Caenorhabditis Elegans Genomic Similarities to Humans and their Importance in the Study of Gene

Caenorhabditis elegans is a species of nematode, or roundworm, which grows to about 1 millimetre (less than 1/16th of an inch) long. It is one of the simplest known animals to possess a nervous system, which makes it a useful model species for standing a range of components of advanced life, including the genome.

Better known simply as C. elegans, this roundworm lives on bacteria and vegetation. The species is somewhat unusual: it has male individuals and hermaphroditic individuals, but no true females. The males are an extremely small minority; the vast majority are hermaphrodites, meaning they possess both male and female reproductive organs. After being born, they mature through four stages, and in the absence of food the larvae can enter a hardier but non-aging stage. They are found in a range of environments in nature, but not normally in pure soil, since it lacks the organic deposits they feed on. Advanced research into C. elegans began in the 1970s, when biologists realized that this species offered a number of avenues for interesting biological research. As the simplest animal with a nervous system, it offers the easiest model for mapping out an entire network of neurons.

Geneticists have subsequently discovered that C. elegans has importance for their work, as well. Its genome was fully sequenced in 1998, making it the first animal sequenced. Although it is a small and comparatively simple organism, according to research published in Trends in Parasitology, its genes contain the data necessary to form many of the organs and functions present in larger and more complex organisms like human beings, like sexual differentiation, feeding and digestive processes, and so on. Overall, according to Rutgers University, C. elegans shares slightly over one-third of its genetic base code with human beings. This still makes up only a small proportion of the human genome, since C. elegans has only a few percent as much genetic material as human beings.

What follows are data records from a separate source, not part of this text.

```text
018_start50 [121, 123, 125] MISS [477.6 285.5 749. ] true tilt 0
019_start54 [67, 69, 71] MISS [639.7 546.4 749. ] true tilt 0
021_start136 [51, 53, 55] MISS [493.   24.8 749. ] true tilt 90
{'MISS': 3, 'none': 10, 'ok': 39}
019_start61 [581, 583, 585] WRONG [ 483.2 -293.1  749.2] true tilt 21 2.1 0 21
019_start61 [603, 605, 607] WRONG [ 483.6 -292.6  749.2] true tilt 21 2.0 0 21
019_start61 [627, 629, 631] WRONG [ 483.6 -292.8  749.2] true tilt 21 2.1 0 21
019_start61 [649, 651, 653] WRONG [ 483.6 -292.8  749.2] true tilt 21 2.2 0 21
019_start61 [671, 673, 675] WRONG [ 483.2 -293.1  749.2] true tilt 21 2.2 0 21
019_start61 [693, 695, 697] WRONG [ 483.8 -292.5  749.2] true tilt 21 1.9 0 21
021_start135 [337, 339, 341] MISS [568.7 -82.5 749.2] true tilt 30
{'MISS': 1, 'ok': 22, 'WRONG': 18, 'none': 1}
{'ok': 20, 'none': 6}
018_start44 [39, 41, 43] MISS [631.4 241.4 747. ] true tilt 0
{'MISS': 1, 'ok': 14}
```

This does hold out a number of interesting options for genetic research, however. Much like fruit flies, C. elegans are easy to breed in the laboratory and use for experiments. They can even be easily frozen and revived, particularly as larvae. Genetic researchers have devised methods known as RNA interference which can be used to selectively eliminate genes from the C. elegans genetic code, or introduce genes back in. This has confirmed a number of important hypotheses about DNA. First, scientists were able to eliminate more than four out of every five genes from the C. elegans DNA without interfering with the basic survival of the worms, meaning that even its simplified genetic code is mostly junk left over from millions of years of evolution. Moreover, although roundworms and mammals are theoretically only distantly related, in the one-third of its code shared with human beings, genes derived from human cells can be introduced into the C. elegans genetic code and serve the same function as their original roundworm equivalents. Such experiments have corroborated important theories about genetic evolution and the interconnectedness of the origins of all animal species.